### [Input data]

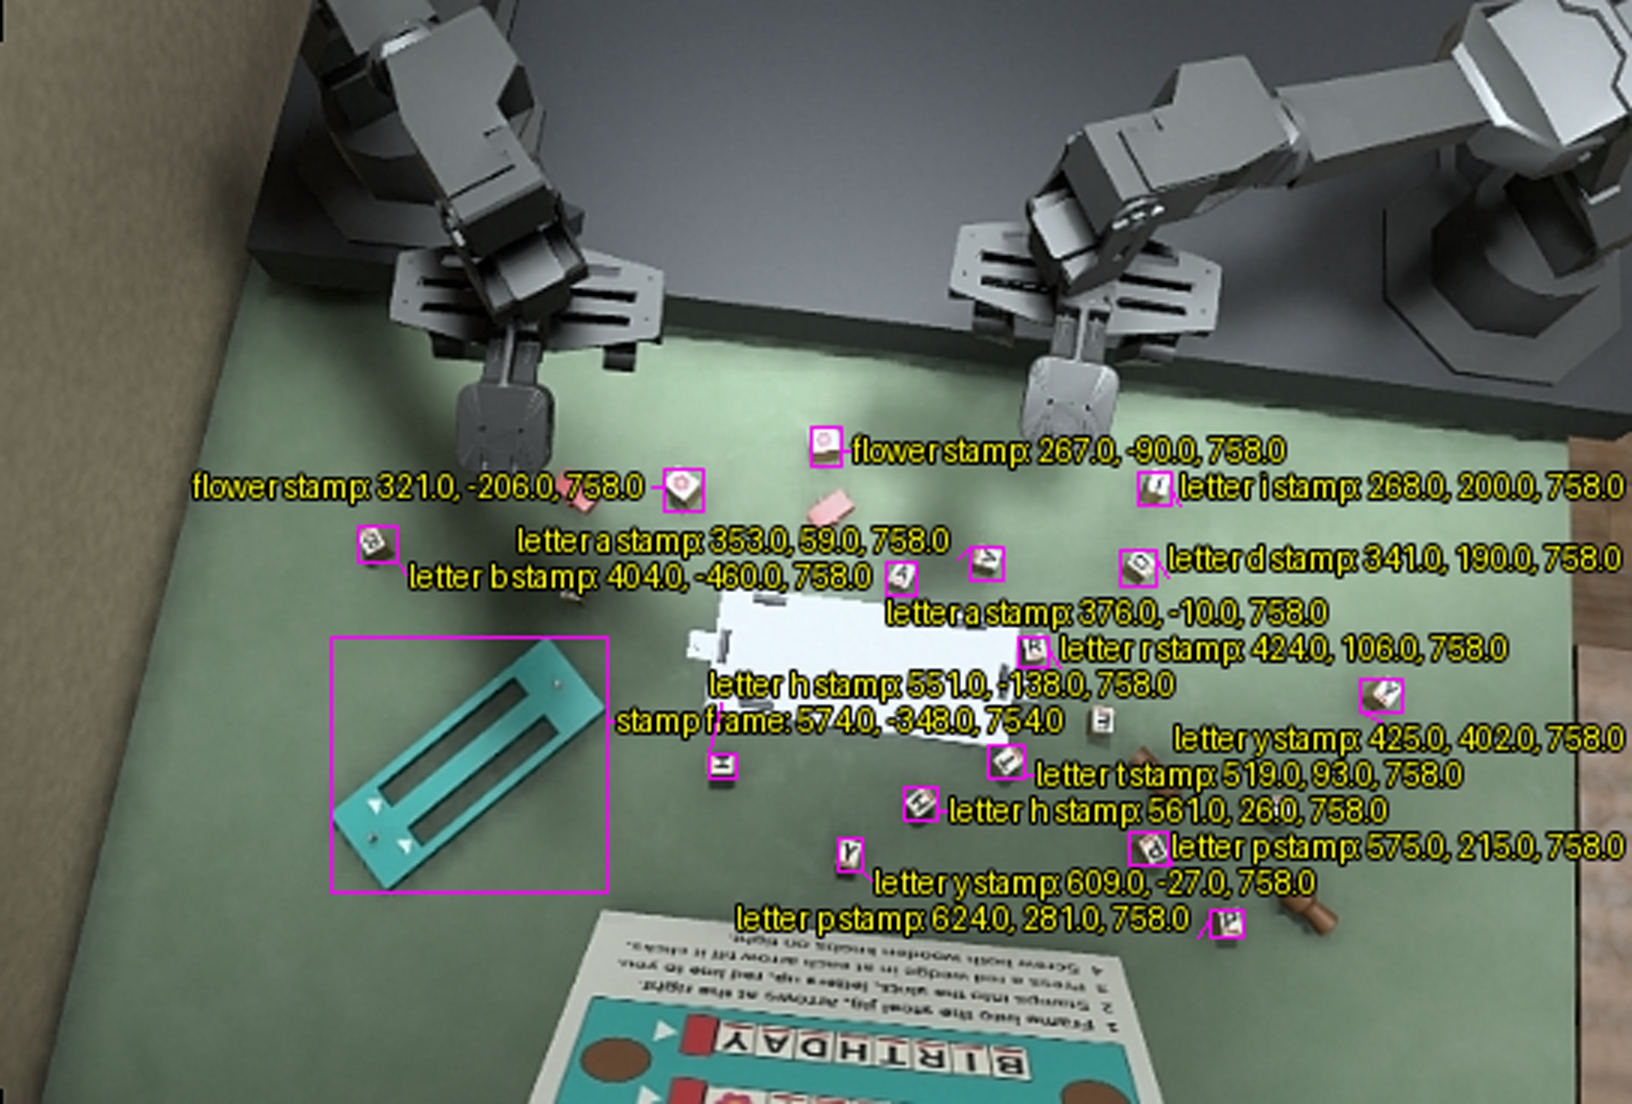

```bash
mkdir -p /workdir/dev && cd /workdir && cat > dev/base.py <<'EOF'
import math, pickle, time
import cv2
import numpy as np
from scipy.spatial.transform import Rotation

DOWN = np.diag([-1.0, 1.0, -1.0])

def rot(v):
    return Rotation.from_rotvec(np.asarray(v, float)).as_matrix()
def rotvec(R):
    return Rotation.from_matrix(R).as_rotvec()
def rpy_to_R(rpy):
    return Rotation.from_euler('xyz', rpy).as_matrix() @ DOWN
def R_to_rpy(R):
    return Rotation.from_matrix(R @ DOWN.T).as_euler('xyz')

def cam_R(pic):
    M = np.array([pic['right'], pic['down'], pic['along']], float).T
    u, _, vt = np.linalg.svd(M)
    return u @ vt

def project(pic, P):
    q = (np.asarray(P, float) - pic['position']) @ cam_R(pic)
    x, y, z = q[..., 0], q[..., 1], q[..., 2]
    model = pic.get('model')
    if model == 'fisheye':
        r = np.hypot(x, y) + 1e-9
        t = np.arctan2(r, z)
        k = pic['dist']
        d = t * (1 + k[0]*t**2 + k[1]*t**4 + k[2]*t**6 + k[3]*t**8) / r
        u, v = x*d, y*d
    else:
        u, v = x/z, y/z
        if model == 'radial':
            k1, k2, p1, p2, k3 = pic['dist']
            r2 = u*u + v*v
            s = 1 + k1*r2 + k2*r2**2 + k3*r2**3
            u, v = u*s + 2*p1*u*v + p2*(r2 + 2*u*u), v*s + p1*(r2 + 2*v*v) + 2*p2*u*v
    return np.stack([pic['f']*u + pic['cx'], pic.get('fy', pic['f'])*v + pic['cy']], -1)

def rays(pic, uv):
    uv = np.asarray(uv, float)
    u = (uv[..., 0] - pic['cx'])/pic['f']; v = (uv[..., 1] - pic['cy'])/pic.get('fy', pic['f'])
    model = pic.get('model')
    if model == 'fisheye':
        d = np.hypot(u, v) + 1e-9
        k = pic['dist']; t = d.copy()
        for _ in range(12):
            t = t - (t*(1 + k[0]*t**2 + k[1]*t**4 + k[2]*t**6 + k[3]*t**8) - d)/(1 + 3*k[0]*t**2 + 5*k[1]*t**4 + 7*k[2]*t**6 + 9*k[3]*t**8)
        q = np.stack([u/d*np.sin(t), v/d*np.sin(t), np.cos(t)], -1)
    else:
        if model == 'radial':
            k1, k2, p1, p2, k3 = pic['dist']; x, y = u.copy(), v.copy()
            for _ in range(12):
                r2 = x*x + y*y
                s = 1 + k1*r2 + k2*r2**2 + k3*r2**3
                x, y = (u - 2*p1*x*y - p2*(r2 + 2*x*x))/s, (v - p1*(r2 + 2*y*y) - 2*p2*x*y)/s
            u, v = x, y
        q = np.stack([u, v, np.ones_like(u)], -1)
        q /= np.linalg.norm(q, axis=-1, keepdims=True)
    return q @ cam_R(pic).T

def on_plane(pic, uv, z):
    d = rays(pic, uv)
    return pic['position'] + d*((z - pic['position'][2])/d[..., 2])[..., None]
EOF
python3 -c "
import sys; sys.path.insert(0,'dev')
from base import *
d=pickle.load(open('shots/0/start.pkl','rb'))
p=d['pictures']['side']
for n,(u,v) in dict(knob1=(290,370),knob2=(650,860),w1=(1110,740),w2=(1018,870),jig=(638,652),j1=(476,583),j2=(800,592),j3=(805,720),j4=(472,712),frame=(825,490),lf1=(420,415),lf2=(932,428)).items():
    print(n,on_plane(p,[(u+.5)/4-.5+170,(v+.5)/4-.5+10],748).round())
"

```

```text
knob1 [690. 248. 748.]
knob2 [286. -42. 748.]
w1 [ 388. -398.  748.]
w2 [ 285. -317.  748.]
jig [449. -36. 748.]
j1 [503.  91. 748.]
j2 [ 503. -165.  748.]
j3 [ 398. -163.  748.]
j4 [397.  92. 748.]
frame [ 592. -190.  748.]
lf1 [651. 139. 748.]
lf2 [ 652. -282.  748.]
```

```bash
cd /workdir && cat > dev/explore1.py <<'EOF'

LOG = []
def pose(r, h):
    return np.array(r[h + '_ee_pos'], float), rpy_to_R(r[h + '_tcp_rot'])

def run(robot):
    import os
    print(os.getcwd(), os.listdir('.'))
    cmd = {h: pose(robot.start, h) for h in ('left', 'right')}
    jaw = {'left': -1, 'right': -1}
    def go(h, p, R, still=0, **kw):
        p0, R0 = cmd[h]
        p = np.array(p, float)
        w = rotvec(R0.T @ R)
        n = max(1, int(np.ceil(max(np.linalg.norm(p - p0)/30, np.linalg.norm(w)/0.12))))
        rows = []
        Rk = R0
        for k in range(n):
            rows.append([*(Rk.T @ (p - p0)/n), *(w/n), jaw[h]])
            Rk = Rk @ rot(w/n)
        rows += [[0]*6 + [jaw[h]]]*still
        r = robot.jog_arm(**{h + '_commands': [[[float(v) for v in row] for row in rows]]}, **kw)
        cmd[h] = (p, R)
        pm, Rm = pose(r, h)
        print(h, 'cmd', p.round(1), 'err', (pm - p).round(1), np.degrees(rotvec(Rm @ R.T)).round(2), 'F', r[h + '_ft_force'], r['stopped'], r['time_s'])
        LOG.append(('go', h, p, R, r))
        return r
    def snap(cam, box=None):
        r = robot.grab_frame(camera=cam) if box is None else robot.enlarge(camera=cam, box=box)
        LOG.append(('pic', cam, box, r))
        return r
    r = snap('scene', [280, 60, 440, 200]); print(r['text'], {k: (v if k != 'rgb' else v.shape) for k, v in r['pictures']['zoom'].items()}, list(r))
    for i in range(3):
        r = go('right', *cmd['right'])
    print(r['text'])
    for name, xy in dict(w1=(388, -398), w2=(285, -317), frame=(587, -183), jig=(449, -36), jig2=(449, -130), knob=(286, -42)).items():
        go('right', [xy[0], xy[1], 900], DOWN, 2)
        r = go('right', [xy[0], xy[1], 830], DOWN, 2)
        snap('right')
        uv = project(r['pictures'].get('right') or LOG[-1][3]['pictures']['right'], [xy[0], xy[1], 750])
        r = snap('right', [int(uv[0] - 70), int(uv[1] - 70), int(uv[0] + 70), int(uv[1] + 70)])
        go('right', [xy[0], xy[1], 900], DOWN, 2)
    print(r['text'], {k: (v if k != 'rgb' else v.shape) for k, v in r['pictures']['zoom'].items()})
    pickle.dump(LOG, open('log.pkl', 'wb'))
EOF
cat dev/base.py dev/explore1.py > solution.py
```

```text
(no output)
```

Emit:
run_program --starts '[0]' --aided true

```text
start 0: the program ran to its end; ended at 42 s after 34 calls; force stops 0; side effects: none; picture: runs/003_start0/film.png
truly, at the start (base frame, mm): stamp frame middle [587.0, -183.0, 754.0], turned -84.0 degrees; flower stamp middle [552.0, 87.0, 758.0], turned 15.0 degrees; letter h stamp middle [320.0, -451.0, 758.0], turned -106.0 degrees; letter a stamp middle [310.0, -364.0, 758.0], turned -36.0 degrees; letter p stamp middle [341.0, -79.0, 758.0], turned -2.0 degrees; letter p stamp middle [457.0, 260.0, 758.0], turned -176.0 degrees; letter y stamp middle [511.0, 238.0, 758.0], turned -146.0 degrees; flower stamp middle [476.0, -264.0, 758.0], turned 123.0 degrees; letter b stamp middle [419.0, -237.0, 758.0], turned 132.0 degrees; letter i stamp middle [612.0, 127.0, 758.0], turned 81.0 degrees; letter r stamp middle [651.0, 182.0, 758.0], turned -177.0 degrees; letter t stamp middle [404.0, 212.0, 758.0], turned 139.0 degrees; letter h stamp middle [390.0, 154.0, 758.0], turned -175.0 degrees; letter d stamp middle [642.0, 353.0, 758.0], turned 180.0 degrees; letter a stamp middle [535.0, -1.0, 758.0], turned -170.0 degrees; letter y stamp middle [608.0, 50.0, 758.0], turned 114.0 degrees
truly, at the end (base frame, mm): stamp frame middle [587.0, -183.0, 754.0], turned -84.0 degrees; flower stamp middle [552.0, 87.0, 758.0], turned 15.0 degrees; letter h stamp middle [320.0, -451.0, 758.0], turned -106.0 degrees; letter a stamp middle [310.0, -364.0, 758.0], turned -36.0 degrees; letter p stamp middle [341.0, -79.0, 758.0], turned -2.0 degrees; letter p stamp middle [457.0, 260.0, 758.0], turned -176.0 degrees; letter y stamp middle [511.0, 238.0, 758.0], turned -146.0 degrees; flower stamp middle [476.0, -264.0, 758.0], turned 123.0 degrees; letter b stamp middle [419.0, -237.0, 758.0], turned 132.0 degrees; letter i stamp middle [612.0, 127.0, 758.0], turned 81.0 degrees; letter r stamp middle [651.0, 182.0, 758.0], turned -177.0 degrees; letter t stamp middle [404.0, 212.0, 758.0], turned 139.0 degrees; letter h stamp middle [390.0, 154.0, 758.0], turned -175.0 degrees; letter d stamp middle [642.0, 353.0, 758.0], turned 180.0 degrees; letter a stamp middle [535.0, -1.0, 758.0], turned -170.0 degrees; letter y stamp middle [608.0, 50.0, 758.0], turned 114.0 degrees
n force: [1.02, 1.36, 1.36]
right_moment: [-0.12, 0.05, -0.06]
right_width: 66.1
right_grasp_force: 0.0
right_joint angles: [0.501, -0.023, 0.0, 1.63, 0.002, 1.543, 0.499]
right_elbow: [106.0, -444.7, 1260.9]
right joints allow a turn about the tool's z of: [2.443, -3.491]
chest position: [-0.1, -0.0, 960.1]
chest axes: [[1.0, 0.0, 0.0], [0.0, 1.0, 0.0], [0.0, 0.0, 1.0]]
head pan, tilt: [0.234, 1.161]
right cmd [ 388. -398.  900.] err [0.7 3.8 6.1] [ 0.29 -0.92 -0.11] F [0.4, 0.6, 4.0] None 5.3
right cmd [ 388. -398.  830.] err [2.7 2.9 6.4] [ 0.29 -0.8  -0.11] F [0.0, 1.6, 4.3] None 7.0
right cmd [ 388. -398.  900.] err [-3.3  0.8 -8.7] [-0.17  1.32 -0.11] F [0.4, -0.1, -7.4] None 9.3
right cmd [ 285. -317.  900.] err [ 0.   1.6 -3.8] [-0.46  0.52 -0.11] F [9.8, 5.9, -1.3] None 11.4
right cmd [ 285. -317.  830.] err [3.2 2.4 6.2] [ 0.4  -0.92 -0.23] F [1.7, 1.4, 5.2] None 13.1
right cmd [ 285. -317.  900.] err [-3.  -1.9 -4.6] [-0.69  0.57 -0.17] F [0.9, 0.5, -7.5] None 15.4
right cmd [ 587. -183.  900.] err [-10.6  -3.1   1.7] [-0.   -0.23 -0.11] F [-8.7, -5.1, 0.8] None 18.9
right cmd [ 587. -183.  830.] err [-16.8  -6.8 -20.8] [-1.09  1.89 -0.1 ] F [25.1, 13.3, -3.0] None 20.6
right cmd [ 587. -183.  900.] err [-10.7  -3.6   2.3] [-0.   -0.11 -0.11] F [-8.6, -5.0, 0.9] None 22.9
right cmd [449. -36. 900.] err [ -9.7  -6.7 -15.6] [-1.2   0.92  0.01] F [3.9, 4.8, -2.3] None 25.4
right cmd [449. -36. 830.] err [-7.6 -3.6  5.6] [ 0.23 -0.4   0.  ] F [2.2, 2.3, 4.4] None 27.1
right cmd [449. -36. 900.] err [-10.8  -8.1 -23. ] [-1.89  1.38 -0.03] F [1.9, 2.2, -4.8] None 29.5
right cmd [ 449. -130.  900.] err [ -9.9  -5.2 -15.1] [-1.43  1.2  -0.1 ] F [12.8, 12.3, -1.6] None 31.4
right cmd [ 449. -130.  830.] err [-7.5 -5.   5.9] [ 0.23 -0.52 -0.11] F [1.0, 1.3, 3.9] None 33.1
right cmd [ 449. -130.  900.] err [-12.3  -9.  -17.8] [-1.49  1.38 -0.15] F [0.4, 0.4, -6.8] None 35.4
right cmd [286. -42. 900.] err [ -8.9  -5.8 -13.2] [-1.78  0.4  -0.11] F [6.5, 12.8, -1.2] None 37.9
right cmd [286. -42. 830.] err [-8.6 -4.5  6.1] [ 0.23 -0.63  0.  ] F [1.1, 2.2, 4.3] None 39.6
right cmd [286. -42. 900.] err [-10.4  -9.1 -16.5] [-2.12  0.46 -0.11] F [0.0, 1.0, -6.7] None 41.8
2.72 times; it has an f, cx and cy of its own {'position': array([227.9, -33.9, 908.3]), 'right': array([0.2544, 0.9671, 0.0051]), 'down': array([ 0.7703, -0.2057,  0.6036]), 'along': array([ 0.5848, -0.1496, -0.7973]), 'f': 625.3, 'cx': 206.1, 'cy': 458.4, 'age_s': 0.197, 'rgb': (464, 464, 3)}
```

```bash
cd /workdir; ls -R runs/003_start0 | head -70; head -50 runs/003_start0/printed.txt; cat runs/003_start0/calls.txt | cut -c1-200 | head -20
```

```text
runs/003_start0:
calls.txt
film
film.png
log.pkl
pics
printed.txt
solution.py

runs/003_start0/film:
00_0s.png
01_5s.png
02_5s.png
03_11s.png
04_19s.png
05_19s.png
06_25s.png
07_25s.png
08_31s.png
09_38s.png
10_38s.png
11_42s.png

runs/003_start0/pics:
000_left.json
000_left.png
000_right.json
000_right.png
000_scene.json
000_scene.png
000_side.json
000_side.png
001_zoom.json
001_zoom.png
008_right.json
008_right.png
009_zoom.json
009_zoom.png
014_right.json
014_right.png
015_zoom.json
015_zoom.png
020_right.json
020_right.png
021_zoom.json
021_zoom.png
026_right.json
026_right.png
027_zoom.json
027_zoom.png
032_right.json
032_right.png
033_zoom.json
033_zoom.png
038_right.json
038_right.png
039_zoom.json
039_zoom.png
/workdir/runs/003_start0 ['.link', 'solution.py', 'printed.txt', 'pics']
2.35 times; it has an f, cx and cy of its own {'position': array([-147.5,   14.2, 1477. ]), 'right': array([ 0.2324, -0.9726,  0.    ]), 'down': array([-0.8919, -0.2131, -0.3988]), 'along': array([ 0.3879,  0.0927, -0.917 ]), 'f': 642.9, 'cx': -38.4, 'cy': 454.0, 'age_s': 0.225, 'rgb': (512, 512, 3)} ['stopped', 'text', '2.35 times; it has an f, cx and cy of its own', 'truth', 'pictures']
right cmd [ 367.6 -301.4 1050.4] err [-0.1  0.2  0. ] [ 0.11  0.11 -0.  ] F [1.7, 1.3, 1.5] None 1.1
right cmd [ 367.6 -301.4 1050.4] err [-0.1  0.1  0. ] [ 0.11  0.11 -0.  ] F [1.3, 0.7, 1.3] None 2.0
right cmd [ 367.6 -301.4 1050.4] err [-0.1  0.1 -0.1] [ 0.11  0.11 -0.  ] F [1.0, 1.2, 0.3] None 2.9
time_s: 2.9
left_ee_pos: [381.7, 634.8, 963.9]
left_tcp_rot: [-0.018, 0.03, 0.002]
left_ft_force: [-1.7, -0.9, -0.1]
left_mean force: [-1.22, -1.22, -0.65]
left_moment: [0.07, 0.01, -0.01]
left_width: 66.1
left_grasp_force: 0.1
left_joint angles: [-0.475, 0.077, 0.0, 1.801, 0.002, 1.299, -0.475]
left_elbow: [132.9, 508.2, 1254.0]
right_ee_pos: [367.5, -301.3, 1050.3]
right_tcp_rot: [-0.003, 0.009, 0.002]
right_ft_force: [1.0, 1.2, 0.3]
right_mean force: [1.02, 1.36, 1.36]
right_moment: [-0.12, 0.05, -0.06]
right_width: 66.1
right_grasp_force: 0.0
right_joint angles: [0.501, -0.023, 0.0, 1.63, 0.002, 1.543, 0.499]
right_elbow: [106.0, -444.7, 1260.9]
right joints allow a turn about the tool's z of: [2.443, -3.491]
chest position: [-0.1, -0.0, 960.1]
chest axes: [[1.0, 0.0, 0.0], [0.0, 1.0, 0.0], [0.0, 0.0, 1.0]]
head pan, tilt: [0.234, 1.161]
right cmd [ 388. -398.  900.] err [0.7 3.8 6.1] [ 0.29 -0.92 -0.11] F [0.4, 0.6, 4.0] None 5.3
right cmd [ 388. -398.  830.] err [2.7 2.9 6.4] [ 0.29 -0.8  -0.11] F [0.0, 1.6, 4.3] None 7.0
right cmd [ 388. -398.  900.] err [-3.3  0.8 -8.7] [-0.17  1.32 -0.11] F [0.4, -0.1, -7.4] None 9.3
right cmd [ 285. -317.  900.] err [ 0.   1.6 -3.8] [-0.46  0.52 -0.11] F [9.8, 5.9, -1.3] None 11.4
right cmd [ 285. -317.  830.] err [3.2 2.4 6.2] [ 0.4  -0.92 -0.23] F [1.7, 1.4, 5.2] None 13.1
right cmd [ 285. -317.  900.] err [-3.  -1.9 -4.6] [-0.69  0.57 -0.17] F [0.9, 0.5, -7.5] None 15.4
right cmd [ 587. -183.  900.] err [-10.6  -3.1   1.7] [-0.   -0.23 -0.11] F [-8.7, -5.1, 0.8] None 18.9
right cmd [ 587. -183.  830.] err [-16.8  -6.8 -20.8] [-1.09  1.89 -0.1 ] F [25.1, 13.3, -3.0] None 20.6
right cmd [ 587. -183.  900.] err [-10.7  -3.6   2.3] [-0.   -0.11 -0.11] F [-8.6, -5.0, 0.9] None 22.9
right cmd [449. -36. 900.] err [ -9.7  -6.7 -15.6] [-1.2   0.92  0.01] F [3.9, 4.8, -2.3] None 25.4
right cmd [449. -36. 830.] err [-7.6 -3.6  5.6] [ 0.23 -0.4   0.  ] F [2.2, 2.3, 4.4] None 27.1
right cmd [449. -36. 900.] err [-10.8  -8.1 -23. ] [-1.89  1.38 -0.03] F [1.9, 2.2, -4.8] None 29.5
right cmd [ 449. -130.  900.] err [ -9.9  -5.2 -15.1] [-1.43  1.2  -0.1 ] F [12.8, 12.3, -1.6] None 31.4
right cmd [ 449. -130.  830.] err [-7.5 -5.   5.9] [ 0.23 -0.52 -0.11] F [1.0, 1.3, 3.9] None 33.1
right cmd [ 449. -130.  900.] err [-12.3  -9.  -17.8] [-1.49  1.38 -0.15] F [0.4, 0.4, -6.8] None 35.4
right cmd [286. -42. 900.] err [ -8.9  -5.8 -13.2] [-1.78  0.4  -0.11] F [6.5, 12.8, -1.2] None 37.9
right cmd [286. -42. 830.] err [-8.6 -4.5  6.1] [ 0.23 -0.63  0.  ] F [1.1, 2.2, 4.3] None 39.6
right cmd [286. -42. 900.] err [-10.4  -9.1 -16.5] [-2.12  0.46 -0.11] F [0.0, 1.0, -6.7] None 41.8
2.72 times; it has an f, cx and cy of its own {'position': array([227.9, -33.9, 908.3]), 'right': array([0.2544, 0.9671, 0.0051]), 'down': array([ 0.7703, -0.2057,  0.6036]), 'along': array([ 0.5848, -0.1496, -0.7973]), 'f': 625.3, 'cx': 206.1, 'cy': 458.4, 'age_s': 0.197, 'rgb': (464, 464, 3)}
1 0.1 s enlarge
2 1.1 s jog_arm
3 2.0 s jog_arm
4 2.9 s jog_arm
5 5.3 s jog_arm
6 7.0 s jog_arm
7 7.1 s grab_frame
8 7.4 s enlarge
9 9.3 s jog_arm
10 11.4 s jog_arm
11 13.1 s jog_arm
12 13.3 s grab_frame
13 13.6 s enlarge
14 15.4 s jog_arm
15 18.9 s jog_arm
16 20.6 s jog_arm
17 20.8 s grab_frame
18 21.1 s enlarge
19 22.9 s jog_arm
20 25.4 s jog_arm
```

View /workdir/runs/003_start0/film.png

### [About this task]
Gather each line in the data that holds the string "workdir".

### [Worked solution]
mkdir -p /workdir/dev && cd /workdir && cat > dev/base.py <<'EOF'
cd /workdir && cat > dev/explore1.py <<'EOF'
cd /workdir; ls -R runs/003_start0 | head -70; head -50 runs/003_start0/printed.txt; cat runs/003_start0/calls.txt | cut -c1-200 | head -20
/workdir/runs/003_start0 ['.link', 'solution.py', 'printed.txt', 'pics']
View /workdir/runs/003_start0/film.png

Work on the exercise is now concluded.